= Michel Jourdain Sr. =

Mexican racing driver (born 1947)

Michel Jourdain Sr., Michel Jourdain Declercq (born August 25, 1947) is a Mexican former racing driver from Mexico City.

Born in Belgium, Jourdain's family emigrated to Mexico when he was 4. Jourdain competed in a number of different Mexican racing series and competed in the CART's 1980 Primera Copa Indy 150 at Autódromo Hermanos Rodríguez in his hometown of Mexico City. He started 20th in an Offenhauser powered Eagle but was knocked out after five laps by an oil line failure. He entered the race two weeks later at Phoenix but failed to qualify. He drove in the 1981 Mexico City race but was again knocked out by an oil line failure after 18 laps. He competed in the Baja 1000 in 2004 and 2005 alongside his son Michel Jr. and brother Bernard who both also competed in CART. They won the Baja Challenge class for Celebrity Pro-Am teams in 2004 and placed third in 2005.

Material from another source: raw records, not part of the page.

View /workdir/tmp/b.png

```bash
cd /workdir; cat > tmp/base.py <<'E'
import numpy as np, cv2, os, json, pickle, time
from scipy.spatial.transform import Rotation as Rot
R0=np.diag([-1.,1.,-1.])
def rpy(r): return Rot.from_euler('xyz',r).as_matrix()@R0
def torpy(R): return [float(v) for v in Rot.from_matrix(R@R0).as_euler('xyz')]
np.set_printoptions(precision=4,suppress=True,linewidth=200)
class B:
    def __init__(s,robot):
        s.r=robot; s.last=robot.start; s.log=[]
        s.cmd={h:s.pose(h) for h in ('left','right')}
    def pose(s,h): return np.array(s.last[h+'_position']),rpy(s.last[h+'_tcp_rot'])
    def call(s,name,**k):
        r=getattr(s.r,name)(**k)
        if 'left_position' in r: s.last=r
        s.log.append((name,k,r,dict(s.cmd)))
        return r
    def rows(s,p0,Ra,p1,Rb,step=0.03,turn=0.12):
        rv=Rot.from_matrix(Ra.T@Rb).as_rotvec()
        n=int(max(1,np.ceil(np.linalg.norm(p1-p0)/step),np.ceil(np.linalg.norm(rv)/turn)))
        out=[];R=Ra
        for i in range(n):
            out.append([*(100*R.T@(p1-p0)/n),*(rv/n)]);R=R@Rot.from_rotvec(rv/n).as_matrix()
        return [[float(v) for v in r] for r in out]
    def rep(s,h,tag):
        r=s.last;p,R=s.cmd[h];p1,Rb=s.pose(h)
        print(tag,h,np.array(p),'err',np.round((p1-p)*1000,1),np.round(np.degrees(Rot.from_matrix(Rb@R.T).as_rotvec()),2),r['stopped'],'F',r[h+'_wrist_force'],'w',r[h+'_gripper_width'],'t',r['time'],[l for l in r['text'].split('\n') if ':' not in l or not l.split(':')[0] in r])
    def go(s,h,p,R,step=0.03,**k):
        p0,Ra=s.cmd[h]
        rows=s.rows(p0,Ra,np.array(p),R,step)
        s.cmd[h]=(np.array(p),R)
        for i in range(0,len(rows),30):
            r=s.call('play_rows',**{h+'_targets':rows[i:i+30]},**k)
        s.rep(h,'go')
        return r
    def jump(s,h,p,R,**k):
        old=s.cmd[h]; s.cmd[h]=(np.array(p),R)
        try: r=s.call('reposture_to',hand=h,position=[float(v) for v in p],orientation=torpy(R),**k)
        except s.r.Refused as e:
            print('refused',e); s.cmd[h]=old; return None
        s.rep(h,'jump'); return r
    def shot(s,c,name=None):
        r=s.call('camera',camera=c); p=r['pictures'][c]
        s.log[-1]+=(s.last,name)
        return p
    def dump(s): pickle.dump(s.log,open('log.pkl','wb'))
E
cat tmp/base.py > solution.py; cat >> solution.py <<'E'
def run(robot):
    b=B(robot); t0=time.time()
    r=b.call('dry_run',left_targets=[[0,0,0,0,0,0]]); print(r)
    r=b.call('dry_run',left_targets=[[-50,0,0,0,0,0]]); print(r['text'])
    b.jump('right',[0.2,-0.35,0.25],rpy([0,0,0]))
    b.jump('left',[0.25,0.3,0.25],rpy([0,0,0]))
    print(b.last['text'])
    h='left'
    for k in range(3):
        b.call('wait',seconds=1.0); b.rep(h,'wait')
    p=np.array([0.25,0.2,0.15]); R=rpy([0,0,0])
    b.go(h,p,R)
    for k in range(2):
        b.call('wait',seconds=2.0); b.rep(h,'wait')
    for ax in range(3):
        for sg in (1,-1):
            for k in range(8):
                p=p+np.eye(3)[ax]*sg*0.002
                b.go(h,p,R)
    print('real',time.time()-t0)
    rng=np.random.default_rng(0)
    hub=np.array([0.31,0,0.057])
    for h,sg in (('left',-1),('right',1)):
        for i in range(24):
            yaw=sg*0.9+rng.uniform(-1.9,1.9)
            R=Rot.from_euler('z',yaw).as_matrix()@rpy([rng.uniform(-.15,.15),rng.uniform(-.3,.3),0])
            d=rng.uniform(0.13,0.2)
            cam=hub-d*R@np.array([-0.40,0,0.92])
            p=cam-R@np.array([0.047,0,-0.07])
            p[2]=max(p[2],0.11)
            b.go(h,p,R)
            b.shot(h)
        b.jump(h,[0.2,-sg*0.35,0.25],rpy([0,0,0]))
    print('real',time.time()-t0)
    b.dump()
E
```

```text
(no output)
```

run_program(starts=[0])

Jourdain is also a motorsport promoter and track owner. In 1984 he founded the Mexican Fórmula K, later Formula 2 and Formula 3000. He became manager of the Autódromo Hermanos Rodríguez in the 1990s. In 1997 he founded the Copa Mustang. In 2004, he became manager of the Desafío Corona. In 2011, he created the Super Copa Telcel. He has been described as the "Bill France of Mexico", having said in 2003 to have founded 28 different racing series.